The number of shares of Common Stock issuable upon exercise of the
Rights and the Exercise Price are subject to certain adjustments as set
forth in the Rights Plan. Until the Rights are exercised, the holders
will have no right to vote or to receive dividends.
The section "Description of Securities - Public Warrants" is amended to
include the following information:
Each two Public Warrants entitle the holder to purchase one share of
Common Stock at an exercise price of $5.67 per share. The Public
Warrants may be exercised only in pairs. The Public Warrants may be
redeemed by the Company at any time, at a redemption price of $.05 per
Public Warrant upon 25 days prior written notice, provided the average
closing bid price of the Common Stock for 20 consecutive trading days
ending not more than 15 days prior to the date of any redemption is in
excess of $8.51. The exercise price and redemption threshold for the
Public Warrants have been reduced as a result of adjustments for
certain events that triggered the anti-dilution provisions in the
Public Warrants.
The Section caption "Risk Factors - Authorization of Preference Shares"

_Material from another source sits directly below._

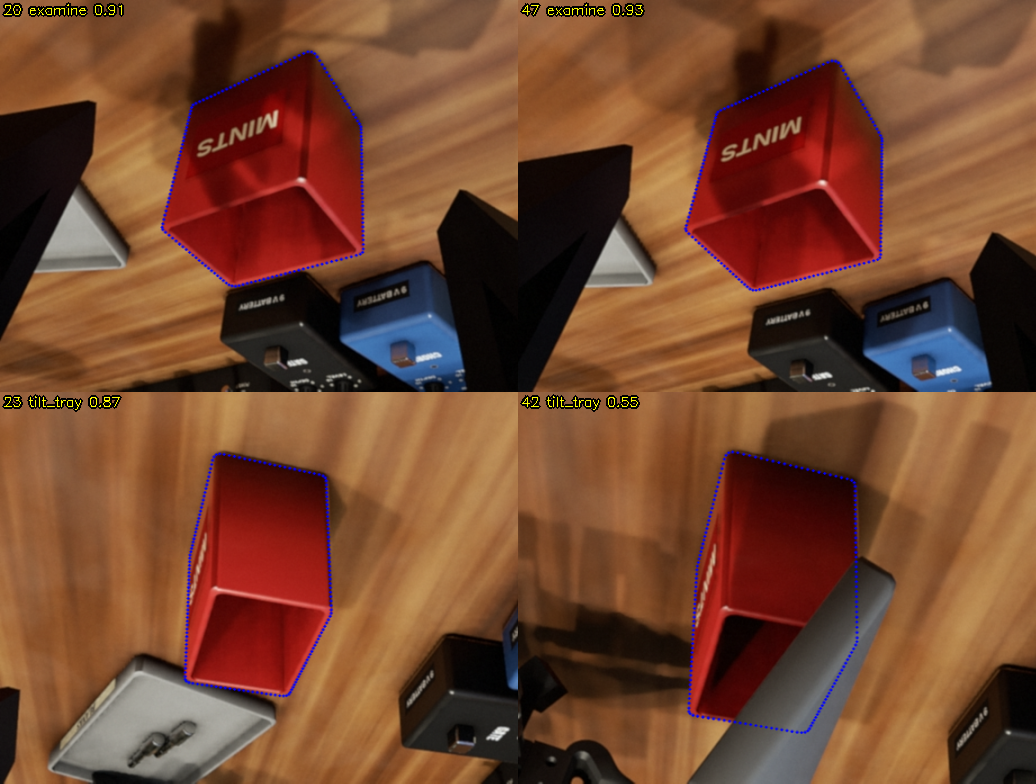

is amended to be "Risk Factors - Authorization of Preference Shares; Stockholder
Rights Plan." In addition, it is amended to include the following:
The Company has adopted a Stockholder Rights Plan (the "Rights Plan")
pursuant to which each share of Common Stock outstanding as of November
2, 1998 (the "Record Date") or issued between November 2, 1998 and
November 2, 2008, will have attached to it one Right to purchase one
share of Common Stock for $28.34. The Rights becomes exercisable upon
the occurrence of certain events, such as an unsolicited takeover
attempt of the Company. The Rights Plan is intended to impede certain
transactions that the Company's Board of Directors determines are
unfair to the Company's stockholders. Generally speaking, if the Rights
become exercisable and a person acquires more than 15% of the Common
Stock, each Right will entitle the holder to purchase a number of
shares of Common Stock having a market value of two times the exercise
price. Such purchases would result in a substantial dilution of an
acquirer's interest in the Common Stock and could discourage, delay or
prevent a change of control of the Company. See "Description of
Securities - 'Anti-Takeover' Provisions - Stockholder Rights Plan".